The plasmids for Fc or Fc fusion protein expression were transfected into 293T cells using polyethyleneimine (PEI; Polysciences) according the manufacturer’s instructions. Two days after transfection, the soluble proteins in the culture medium were purified using Ni-NTA (30210; Qiagen) affinity chromatography.
Antibodies.
To generate anti-gp96 antibodies, BALB/c mice were subcutaneously immunized with gp96Fc fusion proteins via the pads of their hind feet. Inguinal lymph nodes were subsequently retrieved and fused with SP2 myeloma cells. Hybridomas secreting gp96Fc-specific antibodies were selected. UV-inactivated virions (GS strain) were used as antigens for immunization of mice to raise anti-gH and anti-gQ1 antibodies. To generate antibodies for HHV-6 IE1, recombinant HHV-6A and HHV-6B IE1 proteins were purified from Escherichia coli cells (BL21 strain) and used to immunize mice. Mouse IgG isotype control (A7028; Beyotime) and mouse monoclonal antibodies against β-actin (60008-1; Proteintech), CD46 (J4.48; Abnova Corporation), CD134 (ACT35; CST), and Flag (F1804; Sigma) were purchased.
Coimmunoprecipitation.
Antibodies were bound to protein G-Sepharose (GE Healthcare) by incubation at 4°C for 8 h and then cross-linked with protein G-Sepharose with dimethyl pimelimidate (DMP; Thermo Scientific) according to the manufacturer’s instructions. The cells were lysed in TNE buffer (10 mM Tris · HCl [pH 7.8], 0.15 M NaCl, 1 mM EDTA, and 1% Nonidet P-40 [Nacalai Tesque] containing protease inhibitor cocktail [Sigma-Aldrich]) for 30 min at 4°C. After centrifugation at 13,000 × g for 1 h at 4°C, the supernatant was incubated with the appropriate protein G-Sepharose-bound antibody at 4°C for 8 h. The bound proteins were eluted with 0.1 M glycine (pH 2.8) at 4°C, collected, and neutralized with 1 M Tris-HCl (pH 9.0) to pH 7.0 to 7.4. The samples were suspended in 5× SDS sample buffer, boiled for 5 min at 100°C, and then analyzed by Western blotting with the indicated antibodies.
Mass spectrometry.
The above immunoprecipitates were electrophoretically separated in a denaturing gel and visualized with silver staining. The remaining immunoprecipitates were digested with trypsin and analyzed using mass spectrometry analysis on an AB Sciex TripleTOF 5600+ system (Novogene, China) (54).
Western blot analysis.
Samples were separated by SDS-PAGE, electrotransferred onto polyvinylidene difluoride (PVDF) membranes, and reacted with primary antibodies. The reactive bands were detected using horseradish peroxidase-conjugated secondary antibodies (Santa Cruz) and visualized using enhanced chemiluminescence (ECL) reagents.

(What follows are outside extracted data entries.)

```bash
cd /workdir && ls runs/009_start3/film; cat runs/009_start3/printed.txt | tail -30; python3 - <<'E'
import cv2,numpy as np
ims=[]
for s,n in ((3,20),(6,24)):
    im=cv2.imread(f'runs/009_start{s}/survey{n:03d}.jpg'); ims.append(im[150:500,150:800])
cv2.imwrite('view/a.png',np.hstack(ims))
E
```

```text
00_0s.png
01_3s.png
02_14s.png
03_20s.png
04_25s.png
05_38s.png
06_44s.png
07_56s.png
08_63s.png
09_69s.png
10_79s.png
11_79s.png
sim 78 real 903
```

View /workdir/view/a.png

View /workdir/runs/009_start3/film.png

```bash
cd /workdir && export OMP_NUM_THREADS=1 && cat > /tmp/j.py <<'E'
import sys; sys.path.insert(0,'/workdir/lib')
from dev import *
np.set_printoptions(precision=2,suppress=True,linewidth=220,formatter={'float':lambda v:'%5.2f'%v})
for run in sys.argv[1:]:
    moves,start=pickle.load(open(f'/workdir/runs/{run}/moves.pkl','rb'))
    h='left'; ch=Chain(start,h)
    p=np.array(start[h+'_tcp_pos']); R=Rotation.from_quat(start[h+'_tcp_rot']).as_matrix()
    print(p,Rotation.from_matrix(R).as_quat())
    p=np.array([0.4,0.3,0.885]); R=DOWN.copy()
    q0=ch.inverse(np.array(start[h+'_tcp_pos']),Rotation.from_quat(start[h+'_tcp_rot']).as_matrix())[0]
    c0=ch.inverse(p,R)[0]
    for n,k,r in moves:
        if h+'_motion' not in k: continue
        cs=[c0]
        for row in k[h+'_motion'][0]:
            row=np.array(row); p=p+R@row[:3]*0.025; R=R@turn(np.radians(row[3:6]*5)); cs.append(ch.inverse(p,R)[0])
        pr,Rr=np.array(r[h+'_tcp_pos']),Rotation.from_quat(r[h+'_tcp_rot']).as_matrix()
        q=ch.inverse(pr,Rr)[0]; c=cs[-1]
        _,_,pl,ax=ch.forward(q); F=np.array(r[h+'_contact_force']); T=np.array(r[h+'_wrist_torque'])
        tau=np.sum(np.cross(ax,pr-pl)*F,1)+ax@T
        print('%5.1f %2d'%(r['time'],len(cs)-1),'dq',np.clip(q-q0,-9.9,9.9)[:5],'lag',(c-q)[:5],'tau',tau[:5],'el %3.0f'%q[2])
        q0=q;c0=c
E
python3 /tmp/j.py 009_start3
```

Establishment of cell lines stably expressing shRNA against human gp96.
A gp96 shRNA-expressing lentivirus and its control were generated by transfecting 293T cells with packaging plasmids (pCAG-HIV-gag and pCMV-VSV-G-RSV-Rev) and the pLKO.1gp96 plasmid or a pLKO.1 control plasmid. The culture media containing the viruses were harvested at 3 days after transfection and centrifuged at 12,000 × g for 1 h. Cells were transduced with the lentiviruses for 1 day and selected with puromycin (0.2 to 1 μg/ml) in maintenance medium.
Transferrin uptake assay.
Control and gp96 knockdown cells were treated with 50 μg/ml Alexa 488-labeled transferrin (T13342; Thermo Scientific) for 1 h at 4°C and then incubated at 37°C for 15 min. After being washed with citric acid buffer (0.1 M, pH 3.0), the cells were analyzed with FACS analysis.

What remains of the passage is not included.